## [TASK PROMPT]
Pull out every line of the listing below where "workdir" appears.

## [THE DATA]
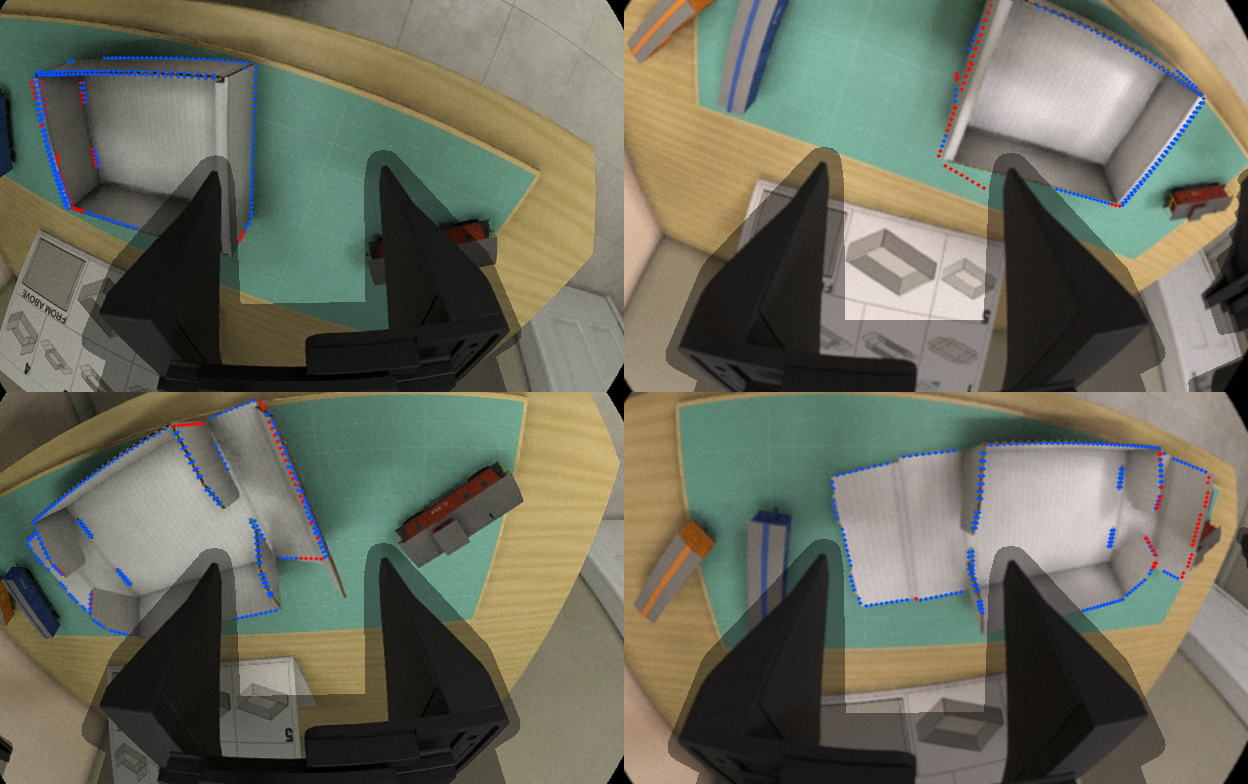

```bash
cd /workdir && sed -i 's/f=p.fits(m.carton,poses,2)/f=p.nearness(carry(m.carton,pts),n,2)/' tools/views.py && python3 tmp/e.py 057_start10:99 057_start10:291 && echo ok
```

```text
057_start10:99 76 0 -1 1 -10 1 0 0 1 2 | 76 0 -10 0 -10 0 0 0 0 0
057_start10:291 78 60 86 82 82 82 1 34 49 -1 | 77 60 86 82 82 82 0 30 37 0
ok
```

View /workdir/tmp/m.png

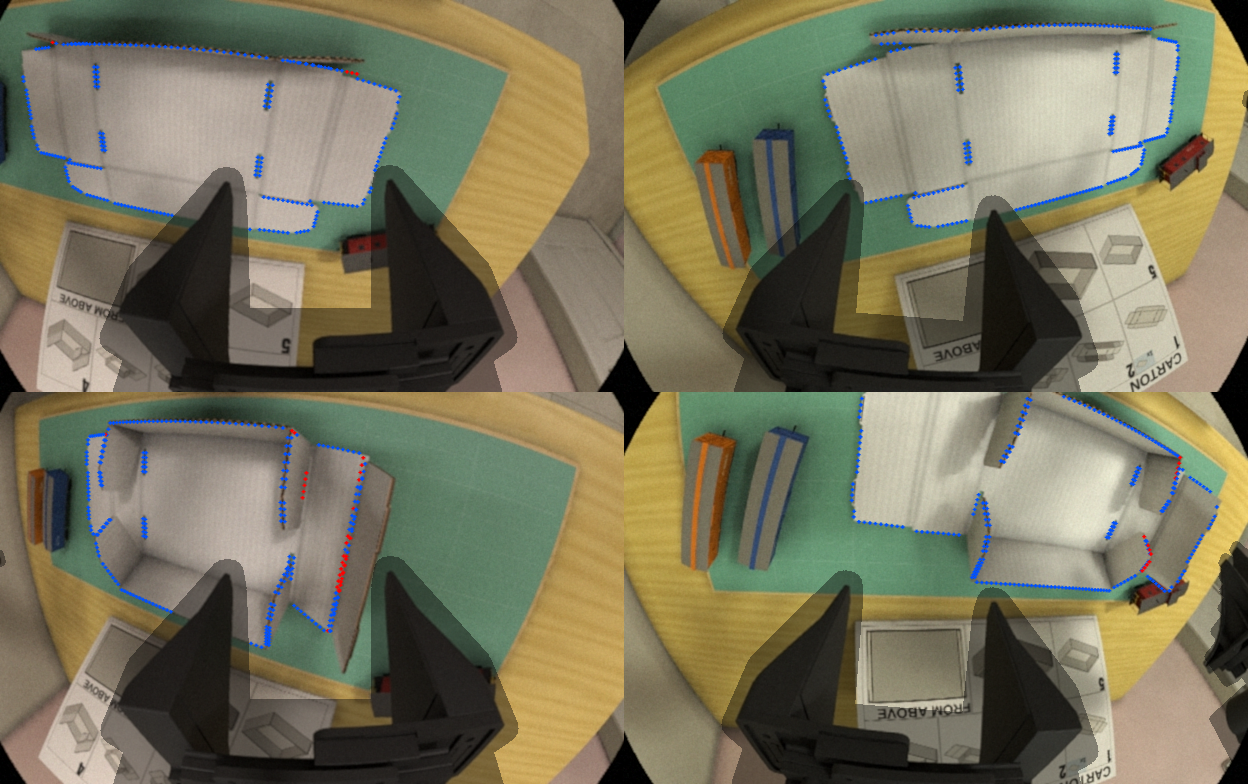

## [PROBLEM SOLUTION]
cd /workdir && sed -i 's/f=p.fits(m.carton,poses,2)/f=p.nearness(carry(m.carton,pts),n,2)/' tools/views.py && python3 tmp/e.py 057_start10:99 057_start10:291 && echo ok
View /workdir/tmp/m.png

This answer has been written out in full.